= Tarchetius =

Tarchetius (Ταρχέτιος) was a mythical king of the Albans, who in some traditions is connected with Romulus and Remus, the founders of Rome. He was described as lawless and cruel. His story is described by Plutarch in his work Romulus.

During his reign, he was visited by a strange phantom in his house, namely, a phallus rose out of the hearth and remained there for many days. An oracle of Tethys in Tuscany declared that a virgin must have intercourse with this phantom and would give birth to a son remarkable for his valor, strength, and good fortune.

Tarchetius reported the oracle to one of his daughters and ordered her to obey it, but she refused and instead sent one of her maidservants to the phantom. When Tarchetius discovered this deception, he became enraged and intended to put both the daughter and the handmaid to death. However, the goddess Hestia appeared to him in a dream and forbade the killings.

Instead, Tarchetius imprisoned the two women and imposed on them the task of weaving a web, promising that they would be given in marriage once it was finished. During the day the women wove the cloth, but at night Tarchetius secretly ordered other maidens to unravel it, ensuring that the work was never completed. In time, the handmaid gave birth to twin boys by the phantom.

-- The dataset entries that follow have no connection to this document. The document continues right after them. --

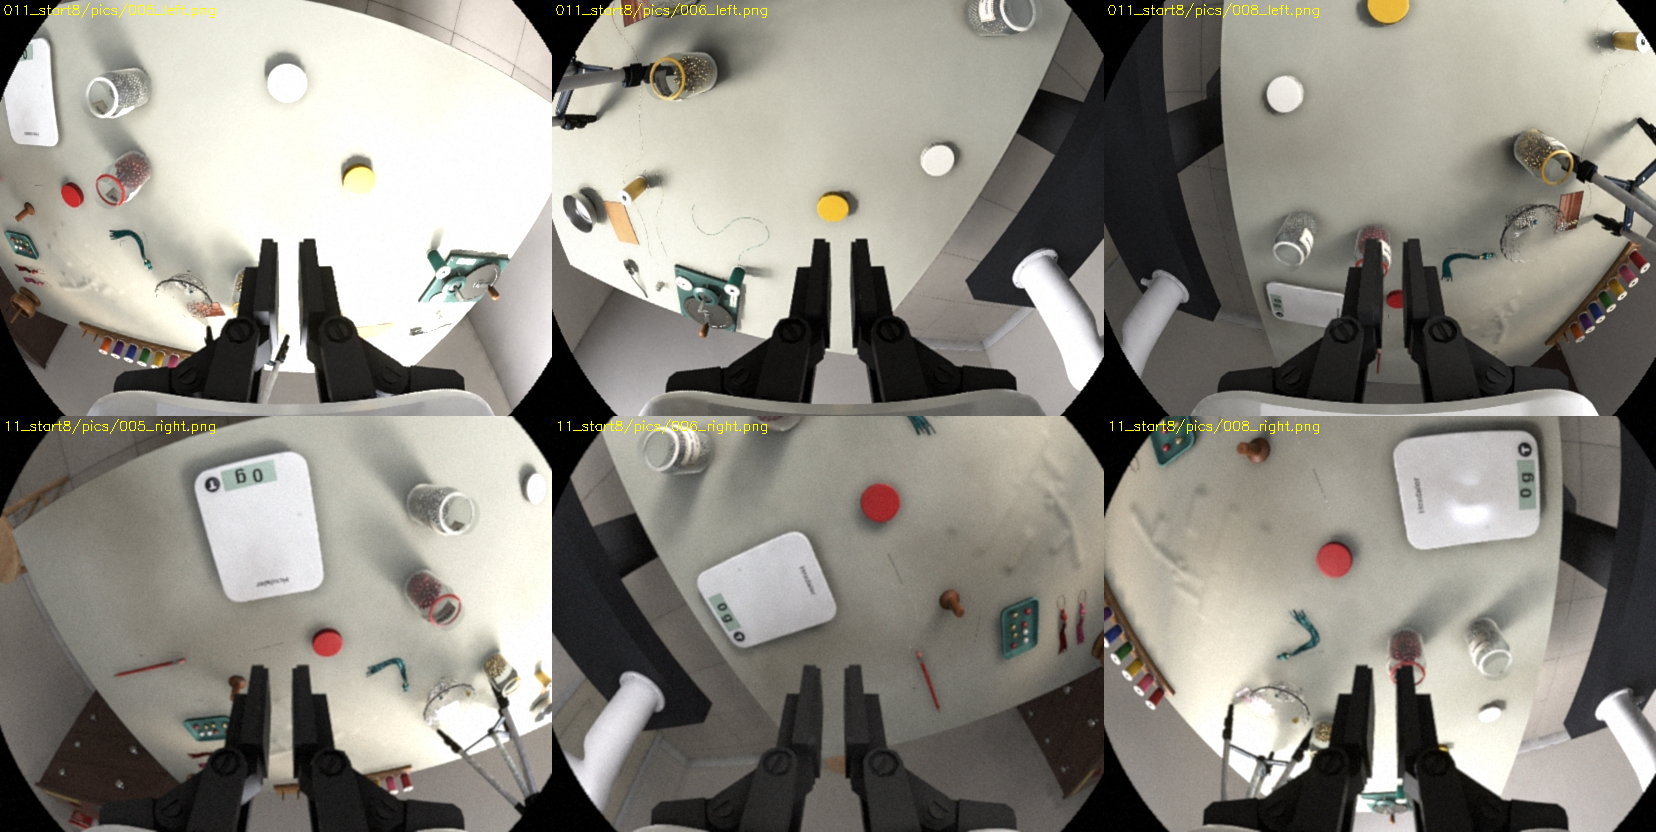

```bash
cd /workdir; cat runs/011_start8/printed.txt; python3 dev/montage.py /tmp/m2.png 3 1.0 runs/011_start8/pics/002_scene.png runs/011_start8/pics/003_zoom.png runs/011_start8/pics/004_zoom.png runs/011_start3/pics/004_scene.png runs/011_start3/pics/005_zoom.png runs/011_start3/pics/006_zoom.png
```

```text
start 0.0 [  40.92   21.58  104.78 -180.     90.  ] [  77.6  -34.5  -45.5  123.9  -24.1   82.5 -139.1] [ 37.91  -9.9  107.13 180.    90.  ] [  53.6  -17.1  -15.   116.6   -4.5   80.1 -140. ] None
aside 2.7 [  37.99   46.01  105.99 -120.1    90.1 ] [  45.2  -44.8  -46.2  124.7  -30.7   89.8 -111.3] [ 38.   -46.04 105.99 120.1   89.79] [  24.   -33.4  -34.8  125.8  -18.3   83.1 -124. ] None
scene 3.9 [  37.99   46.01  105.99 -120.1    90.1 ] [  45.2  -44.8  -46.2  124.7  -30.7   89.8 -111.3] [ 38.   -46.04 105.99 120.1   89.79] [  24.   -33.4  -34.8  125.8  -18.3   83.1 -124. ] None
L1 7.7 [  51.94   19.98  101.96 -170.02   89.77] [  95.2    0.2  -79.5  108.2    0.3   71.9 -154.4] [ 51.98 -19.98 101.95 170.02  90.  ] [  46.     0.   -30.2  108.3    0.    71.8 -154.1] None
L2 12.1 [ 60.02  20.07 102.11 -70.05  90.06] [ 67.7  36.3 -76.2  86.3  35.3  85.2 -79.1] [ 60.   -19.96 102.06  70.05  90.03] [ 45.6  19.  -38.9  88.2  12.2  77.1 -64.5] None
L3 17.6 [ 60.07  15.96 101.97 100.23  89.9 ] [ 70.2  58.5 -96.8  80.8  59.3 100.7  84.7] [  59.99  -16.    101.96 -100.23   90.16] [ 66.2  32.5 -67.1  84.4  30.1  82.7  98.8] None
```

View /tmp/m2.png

Tarchetius then gave the twins to a man named Teratius with orders to destroy them. Teratius carried the infants to the riverbank and left them there. A she-wolf came and suckled the babies, while birds brought food to them, until a cowherd discovered the children and took them home. The twins survived, grew to manhood, and eventually attacked Tarchetius and defeated him. This account is attributed to Promathion, who wrote a history of Italy.